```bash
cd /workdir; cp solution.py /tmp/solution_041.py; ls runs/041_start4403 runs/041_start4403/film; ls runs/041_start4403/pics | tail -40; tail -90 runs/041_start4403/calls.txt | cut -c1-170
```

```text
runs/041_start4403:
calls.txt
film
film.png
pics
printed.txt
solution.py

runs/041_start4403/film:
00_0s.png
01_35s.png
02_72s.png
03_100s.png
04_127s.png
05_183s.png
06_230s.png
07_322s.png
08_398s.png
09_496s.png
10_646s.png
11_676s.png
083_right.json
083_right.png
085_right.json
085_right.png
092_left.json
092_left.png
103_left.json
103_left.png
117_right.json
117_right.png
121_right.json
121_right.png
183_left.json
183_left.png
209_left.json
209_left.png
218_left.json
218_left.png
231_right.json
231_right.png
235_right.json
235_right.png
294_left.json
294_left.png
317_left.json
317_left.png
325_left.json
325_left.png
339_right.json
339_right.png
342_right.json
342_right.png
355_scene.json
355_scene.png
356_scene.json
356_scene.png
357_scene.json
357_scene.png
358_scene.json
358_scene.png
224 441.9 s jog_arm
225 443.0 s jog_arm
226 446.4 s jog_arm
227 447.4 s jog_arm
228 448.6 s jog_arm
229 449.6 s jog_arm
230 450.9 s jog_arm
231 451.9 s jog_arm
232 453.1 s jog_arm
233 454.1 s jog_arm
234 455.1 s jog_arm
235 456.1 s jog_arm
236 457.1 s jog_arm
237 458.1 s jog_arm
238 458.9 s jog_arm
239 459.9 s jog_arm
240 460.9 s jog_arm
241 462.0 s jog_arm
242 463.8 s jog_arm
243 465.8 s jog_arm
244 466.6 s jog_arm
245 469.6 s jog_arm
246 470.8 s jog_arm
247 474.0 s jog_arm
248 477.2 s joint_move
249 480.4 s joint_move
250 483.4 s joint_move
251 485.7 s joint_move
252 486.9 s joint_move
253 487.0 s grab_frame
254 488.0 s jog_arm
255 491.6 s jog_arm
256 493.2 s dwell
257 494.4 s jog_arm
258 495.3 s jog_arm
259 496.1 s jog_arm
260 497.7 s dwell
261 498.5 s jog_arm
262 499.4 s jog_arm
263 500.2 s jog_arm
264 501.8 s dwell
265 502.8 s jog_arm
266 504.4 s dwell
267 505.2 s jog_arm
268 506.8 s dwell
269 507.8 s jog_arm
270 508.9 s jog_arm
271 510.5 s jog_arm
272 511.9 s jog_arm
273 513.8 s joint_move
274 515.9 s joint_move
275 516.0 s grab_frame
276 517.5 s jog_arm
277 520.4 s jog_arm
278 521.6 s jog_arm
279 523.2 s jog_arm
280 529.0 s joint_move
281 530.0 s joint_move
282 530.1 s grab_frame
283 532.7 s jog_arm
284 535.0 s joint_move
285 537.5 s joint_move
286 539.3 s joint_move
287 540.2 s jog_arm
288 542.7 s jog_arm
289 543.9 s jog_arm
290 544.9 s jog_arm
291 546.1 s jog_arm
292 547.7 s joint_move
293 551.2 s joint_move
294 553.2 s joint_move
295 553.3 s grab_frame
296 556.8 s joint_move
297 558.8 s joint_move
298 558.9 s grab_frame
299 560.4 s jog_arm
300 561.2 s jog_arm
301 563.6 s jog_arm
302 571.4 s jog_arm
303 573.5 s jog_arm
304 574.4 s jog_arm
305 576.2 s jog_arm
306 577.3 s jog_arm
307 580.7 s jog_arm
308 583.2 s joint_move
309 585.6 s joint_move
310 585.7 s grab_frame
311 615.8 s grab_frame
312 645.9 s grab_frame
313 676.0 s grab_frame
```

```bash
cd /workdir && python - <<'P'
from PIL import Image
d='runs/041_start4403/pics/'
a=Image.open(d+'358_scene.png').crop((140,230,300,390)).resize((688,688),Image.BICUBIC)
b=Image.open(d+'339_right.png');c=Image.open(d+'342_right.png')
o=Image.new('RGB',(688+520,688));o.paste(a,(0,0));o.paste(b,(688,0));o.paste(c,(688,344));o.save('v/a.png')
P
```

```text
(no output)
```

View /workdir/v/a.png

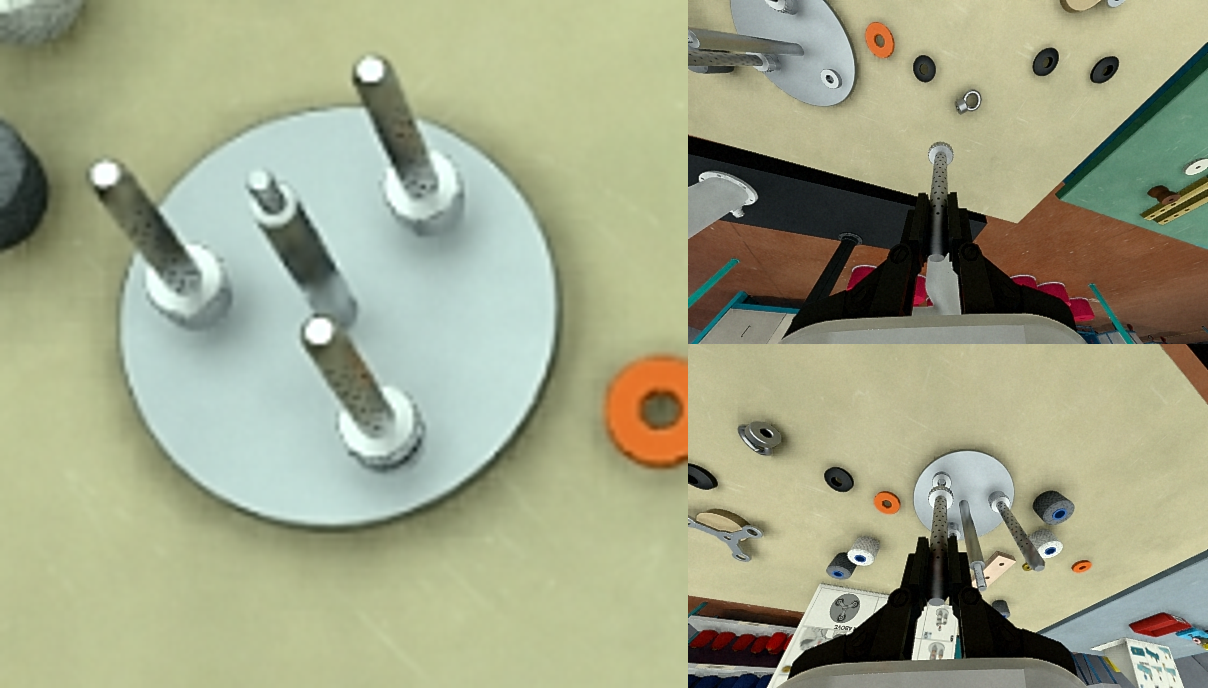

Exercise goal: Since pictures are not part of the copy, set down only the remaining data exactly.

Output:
```bash
cd /workdir; cp solution.py /tmp/solution_041.py; ls runs/041_start4403 runs/041_start4403/film; ls runs/041_start4403/pics | tail -40; tail -90 runs/041_start4403/calls.txt | cut -c1-170
```

```text
runs/041_start4403:
calls.txt
film
film.png
pics
printed.txt
solution.py

runs/041_start4403/film:
00_0s.png
01_35s.png
02_72s.png
03_100s.png
04_127s.png
05_183s.png
06_230s.png
07_322s.png
08_398s.png
09_496s.png
10_646s.png
11_676s.png
083_right.json
083_right.png
085_right.json
085_right.png
092_left.json
092_left.png
103_left.json
103_left.png
117_right.json
117_right.png
121_right.json
121_right.png
183_left.json
183_left.png
209_left.json
209_left.png
218_left.json
218_left.png
231_right.json
231_right.png
235_right.json
235_right.png
294_left.json
294_left.png
317_left.json
317_left.png
325_left.json
325_left.png
339_right.json
339_right.png
342_right.json
342_right.png
355_scene.json
355_scene.png
356_scene.json
356_scene.png
357_scene.json
357_scene.png
358_scene.json
358_scene.png
224 441.9 s jog_arm
225 443.0 s jog_arm
226 446.4 s jog_arm
227 447.4 s jog_arm
228 448.6 s jog_arm
229 449.6 s jog_arm
230 450.9 s jog_arm
231 451.9 s jog_arm
232 453.1 s jog_arm
233 454.1 s jog_arm
234 455.1 s jog_arm
235 456.1 s jog_arm
236 457.1 s jog_arm
237 458.1 s jog_arm
238 458.9 s jog_arm
239 459.9 s jog_arm
240 460.9 s jog_arm
241 462.0 s jog_arm
242 463.8 s jog_arm
243 465.8 s jog_arm
244 466.6 s jog_arm
245 469.6 s jog_arm
246 470.8 s jog_arm
247 474.0 s jog_arm
248 477.2 s joint_move
249 480.4 s joint_move
250 483.4 s joint_move
251 485.7 s joint_move
252 486.9 s joint_move
253 487.0 s grab_frame
254 488.0 s jog_arm
255 491.6 s jog_arm
256 493.2 s dwell
257 494.4 s jog_arm
258 495.3 s jog_arm
259 496.1 s jog_arm
260 497.7 s dwell
261 498.5 s jog_arm
262 499.4 s jog_arm
263 500.2 s jog_arm
264 501.8 s dwell
265 502.8 s jog_arm
266 504.4 s dwell
267 505.2 s jog_arm
268 506.8 s dwell
269 507.8 s jog_arm
270 508.9 s jog_arm
271 510.5 s jog_arm
272 511.9 s jog_arm
273 513.8 s joint_move
274 515.9 s joint_move
275 516.0 s grab_frame
276 517.5 s jog_arm
277 520.4 s jog_arm
278 521.6 s jog_arm
279 523.2 s jog_arm
280 529.0 s joint_move
281 530.0 s joint_move
282 530.1 s grab_frame
283 532.7 s jog_arm
284 535.0 s joint_move
285 537.5 s joint_move
286 539.3 s joint_move
287 540.2 s jog_arm
288 542.7 s jog_arm
289 543.9 s jog_arm
290 544.9 s jog_arm
291 546.1 s jog_arm
292 547.7 s joint_move
293 551.2 s joint_move
294 553.2 s joint_move
295 553.3 s grab_frame
296 556.8 s joint_move
297 558.8 s joint_move
298 558.9 s grab_frame
299 560.4 s jog_arm
300 561.2 s jog_arm
301 563.6 s jog_arm
302 571.4 s jog_arm
303 573.5 s jog_arm
304 574.4 s jog_arm
305 576.2 s jog_arm
306 577.3 s jog_arm
307 580.7 s jog_arm
308 583.2 s joint_move
309 585.6 s joint_move
310 585.7 s grab_frame
311 615.8 s grab_frame
312 645.9 s grab_frame
313 676.0 s grab_frame
```

```bash
cd /workdir && python - <<'P'
from PIL import Image
d='runs/041_start4403/pics/'
a=Image.open(d+'358_scene.png').crop((140,230,300,390)).resize((688,688),Image.BICUBIC)
b=Image.open(d+'339_right.png');c=Image.open(d+'342_right.png')
o=Image.new('RGB',(688+520,688));o.paste(a,(0,0));o.paste(b,(688,0));o.paste(c,(688,344));o.save('v/a.png')
P
```

```text
(no output)
```

View /workdir/v/a.png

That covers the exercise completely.